The filters and BLEP synthesis were coded by another guy (aciddose), not me, so I can’t really explain it in more details than this.
D16 Group Decimort plug in has two C64 preset including C64 PWM, the plug in can be very taxing on extreme qualities but it is a very convincing rendition.
Yes you can totally get this sound natively inside Renoise. No bitcrushing plugins or other unsatisfactory hacks are needed, just some preparation.
TL;DR: convert your samples to 8.363 or 16.726kHz. Turn off interpolation, turn on anti-aliasing. Run your audio engine at 88.2kHz or above.
Collect the samples you want to use in your song.
Convert them in your preferred audio editor to mono and either 8.363KHz or 16.726KHz, depending on how much of the original high end you want to retain, and how much artificial digital crispiness and grain you want. Lower rate = more grain. These rates match the original C2 and C3 playback rates in ProTracker.

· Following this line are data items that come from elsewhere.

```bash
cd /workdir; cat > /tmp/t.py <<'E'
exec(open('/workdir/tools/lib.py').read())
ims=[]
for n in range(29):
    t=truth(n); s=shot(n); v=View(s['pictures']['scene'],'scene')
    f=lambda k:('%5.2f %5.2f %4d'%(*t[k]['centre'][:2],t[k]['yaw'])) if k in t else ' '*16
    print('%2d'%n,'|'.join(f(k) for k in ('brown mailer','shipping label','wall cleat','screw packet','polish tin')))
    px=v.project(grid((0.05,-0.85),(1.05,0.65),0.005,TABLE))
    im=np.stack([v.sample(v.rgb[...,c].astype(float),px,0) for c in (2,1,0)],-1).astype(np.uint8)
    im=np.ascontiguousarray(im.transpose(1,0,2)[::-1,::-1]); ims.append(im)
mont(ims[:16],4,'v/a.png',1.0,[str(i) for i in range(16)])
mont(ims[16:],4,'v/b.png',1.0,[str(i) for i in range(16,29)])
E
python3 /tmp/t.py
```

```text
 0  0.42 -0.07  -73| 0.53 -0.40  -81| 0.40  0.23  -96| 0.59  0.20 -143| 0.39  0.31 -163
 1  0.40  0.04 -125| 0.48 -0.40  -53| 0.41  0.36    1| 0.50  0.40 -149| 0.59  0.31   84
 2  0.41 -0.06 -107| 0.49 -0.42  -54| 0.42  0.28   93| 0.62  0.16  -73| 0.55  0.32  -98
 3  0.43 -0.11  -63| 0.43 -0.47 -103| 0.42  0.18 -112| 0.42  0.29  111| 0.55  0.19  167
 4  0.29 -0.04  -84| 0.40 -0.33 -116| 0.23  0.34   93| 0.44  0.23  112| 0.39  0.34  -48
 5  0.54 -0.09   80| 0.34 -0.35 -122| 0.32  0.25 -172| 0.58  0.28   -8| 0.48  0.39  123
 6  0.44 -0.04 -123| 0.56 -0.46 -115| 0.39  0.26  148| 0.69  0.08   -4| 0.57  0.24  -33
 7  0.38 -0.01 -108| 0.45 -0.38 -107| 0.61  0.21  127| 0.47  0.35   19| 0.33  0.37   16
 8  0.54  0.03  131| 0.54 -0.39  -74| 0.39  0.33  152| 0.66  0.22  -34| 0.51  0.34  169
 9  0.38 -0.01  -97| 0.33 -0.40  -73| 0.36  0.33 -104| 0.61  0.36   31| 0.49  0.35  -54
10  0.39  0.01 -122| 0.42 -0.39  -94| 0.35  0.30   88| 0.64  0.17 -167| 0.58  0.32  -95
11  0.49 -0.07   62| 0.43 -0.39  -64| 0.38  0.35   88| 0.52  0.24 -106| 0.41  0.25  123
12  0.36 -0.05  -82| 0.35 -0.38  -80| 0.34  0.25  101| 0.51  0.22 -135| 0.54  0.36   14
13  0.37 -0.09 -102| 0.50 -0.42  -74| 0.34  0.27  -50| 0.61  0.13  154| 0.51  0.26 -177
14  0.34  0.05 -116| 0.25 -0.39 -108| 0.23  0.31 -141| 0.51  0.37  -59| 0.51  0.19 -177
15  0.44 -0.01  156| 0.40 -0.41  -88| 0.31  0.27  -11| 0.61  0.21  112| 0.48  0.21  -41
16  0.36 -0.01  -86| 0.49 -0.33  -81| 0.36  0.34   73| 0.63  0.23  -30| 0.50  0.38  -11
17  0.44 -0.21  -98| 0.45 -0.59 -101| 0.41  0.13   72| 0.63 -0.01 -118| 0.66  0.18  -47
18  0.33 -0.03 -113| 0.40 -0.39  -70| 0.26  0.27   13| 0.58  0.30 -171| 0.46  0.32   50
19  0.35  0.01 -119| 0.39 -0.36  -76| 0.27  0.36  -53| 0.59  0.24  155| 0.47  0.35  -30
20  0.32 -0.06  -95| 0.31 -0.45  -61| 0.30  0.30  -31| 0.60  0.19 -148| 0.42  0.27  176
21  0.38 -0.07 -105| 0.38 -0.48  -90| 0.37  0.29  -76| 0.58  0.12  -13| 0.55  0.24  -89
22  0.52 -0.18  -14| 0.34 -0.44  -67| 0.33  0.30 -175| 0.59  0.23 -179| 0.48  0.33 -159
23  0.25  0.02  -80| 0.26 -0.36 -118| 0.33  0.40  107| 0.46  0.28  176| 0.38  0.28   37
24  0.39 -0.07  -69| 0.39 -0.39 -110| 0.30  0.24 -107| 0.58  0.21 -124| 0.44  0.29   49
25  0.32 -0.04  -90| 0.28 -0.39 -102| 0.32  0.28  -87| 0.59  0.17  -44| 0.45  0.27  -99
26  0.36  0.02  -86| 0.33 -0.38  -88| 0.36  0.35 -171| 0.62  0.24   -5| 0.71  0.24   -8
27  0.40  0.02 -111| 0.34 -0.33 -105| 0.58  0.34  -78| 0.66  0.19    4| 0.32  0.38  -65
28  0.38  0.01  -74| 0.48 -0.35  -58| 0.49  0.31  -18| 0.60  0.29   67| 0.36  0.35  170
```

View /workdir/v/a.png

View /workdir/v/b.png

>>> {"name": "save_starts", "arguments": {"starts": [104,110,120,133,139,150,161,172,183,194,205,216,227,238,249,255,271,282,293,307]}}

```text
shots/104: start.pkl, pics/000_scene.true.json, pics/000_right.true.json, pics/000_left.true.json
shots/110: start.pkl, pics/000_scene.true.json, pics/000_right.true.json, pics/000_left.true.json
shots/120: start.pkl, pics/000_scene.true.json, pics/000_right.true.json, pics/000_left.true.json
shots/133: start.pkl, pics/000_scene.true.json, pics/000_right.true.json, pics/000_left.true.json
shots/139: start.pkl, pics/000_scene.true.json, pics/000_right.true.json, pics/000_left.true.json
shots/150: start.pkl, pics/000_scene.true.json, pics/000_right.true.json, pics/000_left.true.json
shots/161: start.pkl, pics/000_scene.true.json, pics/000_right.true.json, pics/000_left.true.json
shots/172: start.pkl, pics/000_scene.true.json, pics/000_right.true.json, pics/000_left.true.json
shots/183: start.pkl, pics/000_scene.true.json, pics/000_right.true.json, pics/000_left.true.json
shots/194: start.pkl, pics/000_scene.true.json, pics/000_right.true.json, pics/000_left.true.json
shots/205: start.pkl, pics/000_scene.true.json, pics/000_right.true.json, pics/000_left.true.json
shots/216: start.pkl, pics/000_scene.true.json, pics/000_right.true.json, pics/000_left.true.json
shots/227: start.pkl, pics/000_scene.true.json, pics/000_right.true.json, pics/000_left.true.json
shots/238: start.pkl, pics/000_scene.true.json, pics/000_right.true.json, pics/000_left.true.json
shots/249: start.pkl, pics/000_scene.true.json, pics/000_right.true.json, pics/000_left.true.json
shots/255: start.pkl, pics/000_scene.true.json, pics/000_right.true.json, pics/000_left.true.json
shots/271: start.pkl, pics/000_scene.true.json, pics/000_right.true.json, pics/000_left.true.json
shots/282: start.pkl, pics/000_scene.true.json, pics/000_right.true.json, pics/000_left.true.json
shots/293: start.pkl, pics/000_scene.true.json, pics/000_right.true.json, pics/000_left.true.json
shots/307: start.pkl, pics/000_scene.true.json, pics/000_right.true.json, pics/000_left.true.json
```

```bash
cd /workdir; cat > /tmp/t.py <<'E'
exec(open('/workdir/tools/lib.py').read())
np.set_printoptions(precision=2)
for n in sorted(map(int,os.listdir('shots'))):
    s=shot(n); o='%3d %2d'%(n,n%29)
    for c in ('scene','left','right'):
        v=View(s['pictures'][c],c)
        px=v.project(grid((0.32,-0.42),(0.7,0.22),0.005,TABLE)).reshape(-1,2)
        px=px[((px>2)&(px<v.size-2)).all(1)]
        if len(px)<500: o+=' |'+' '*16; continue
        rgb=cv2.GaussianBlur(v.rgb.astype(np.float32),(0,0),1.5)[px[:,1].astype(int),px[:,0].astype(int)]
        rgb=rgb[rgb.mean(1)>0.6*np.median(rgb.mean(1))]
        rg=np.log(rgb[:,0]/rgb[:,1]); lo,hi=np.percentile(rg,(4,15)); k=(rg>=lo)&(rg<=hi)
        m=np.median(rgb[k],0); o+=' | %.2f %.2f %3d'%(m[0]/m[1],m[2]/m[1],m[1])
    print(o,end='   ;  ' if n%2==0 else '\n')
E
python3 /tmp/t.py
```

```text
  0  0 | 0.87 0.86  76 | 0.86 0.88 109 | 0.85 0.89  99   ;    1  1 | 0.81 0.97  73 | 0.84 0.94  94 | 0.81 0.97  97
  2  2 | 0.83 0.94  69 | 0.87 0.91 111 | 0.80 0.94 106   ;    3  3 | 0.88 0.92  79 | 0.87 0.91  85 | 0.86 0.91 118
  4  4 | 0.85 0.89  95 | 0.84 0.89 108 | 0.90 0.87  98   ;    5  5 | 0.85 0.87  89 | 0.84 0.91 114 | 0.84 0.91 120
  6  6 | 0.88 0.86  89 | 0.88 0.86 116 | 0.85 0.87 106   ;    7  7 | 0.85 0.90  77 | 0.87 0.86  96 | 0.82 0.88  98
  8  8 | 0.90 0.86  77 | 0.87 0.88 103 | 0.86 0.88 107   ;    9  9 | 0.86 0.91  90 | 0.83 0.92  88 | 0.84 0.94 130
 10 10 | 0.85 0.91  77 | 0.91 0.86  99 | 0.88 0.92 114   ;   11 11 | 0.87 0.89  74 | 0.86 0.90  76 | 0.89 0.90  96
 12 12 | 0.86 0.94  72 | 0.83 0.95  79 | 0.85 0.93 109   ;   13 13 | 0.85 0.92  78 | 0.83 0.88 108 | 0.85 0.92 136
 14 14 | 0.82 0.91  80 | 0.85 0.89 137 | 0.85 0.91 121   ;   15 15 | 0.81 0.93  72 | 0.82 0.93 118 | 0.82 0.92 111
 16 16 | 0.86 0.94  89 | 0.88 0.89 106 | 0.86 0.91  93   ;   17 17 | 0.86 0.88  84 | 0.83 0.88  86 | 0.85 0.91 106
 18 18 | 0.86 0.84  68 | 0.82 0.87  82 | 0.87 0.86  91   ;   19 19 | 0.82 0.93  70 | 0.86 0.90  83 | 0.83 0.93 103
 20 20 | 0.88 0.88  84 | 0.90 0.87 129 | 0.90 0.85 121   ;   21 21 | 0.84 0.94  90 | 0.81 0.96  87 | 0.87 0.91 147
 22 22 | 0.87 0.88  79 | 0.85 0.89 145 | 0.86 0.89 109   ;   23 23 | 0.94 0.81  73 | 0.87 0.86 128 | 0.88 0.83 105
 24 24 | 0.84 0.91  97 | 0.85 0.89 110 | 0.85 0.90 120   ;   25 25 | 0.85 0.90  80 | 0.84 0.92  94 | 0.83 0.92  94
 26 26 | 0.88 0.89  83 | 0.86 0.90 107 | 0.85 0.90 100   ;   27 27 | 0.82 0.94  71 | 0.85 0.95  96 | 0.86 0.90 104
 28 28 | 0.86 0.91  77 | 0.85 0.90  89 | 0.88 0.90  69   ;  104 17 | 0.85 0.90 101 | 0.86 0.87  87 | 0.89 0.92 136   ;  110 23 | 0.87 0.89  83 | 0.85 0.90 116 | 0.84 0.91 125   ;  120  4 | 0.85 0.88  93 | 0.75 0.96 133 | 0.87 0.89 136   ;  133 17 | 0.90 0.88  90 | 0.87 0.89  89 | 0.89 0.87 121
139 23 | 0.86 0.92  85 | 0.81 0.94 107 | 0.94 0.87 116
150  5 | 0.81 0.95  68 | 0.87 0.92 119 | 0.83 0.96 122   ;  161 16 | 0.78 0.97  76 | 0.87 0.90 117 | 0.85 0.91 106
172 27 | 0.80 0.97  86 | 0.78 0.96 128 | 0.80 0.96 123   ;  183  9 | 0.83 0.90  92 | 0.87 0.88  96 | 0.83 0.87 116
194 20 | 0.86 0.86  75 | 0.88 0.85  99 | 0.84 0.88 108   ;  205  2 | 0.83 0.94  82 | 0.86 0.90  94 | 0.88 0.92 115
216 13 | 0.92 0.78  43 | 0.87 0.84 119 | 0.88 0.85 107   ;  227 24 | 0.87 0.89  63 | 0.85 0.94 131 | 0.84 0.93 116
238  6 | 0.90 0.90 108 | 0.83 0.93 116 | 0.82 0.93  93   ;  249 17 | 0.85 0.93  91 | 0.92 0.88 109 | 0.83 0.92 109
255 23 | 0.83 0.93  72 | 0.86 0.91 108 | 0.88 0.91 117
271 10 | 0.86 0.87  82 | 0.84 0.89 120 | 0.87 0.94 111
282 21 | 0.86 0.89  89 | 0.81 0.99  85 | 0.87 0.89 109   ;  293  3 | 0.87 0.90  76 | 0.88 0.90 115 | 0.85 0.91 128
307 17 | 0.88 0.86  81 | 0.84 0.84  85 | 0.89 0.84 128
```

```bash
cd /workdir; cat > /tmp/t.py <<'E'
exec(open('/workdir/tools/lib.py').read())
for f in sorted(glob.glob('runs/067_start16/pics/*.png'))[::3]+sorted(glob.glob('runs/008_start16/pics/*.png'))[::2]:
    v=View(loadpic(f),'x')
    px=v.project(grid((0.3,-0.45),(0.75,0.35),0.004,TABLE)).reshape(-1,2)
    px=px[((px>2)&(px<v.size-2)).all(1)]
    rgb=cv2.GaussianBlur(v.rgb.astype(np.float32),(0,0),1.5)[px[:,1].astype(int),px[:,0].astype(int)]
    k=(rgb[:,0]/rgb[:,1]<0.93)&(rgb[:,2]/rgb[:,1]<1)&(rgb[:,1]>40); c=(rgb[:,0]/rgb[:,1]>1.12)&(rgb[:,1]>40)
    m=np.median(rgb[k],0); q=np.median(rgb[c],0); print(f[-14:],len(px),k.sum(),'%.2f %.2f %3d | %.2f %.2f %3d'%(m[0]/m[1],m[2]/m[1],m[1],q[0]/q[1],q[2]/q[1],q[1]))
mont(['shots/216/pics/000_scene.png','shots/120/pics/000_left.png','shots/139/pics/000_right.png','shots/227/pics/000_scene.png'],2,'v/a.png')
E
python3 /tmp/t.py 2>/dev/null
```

IMO conversion to 8 bit isn’t super critical for the sound you want - sample rate is the important factor in getting the digital shine. Convert to 8 bit if you want to hear the quantization noise too, but start without it and you might not want it.
Save them as new WAVs.
Load them into Renoise. In the instrument properties, switch interpolation to None, and turn on anti-aliasing (it’s a little button labelled AA).
Run your audio engine at 88.2KHz or above. This is important - in conjunction with the anti-aliasing button it will prevent unpleasant tones from being produced on high notes which aren’t part of the desired sound and will ruin the effect.
Play your samples down on the low octaves and I think you’ll be pleased with what you hear.